We bear the weight of the Lord, and we cannot tell any other story.
How quiet the hay loft is at 3 a.m., the past so far away it can just barely be sensed.
Watering the garden alone at dusk, needing this life to be another way, as always - still - learning to live.
Spider webs on the electric fence, no sign of the spider, what doesn't turn me on.
Crickets in the pasture, for those with ears.
Chrisoula's new obsession with fireflies, both of us near midnight outside watching them, discerning the code, all of us together a light undoing the darkness.
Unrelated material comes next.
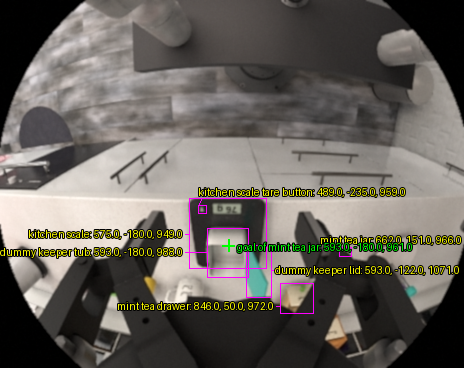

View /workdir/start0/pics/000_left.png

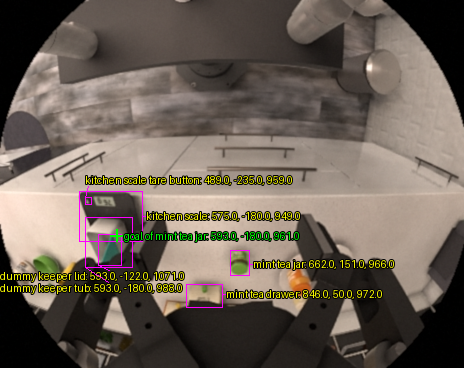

What else was underfoot at Golgotha.
One's theology unravels, one stops looking for any bottom.
Swimming slowly through the lake, the shore receding, growing old.
Now we are organized, what does the boss want?
Flowers I cannot name, dreams which pass mostly unnoticed.
We who do not disdain our role as messenger.
Briefly four a.m. is holy again, I stand outside with coffee beside empty Main Street, the cosmos breathing me in and out.
Falling asleep before we can talk about our day, that sorrow.
In my heart are many salmon refusing the upstream push.
Abrogations.
Abhishiktananda's insistence that being was communal.
She wakened something in me, and loved it as Grandmother loves the bear, and we deepened and became beautifuler accordingly.
We are revealed in sex, pried open by lights that long to extend themselves.
Even to think about looking for Jesus obscures the means by which Christ is revealed as our identity.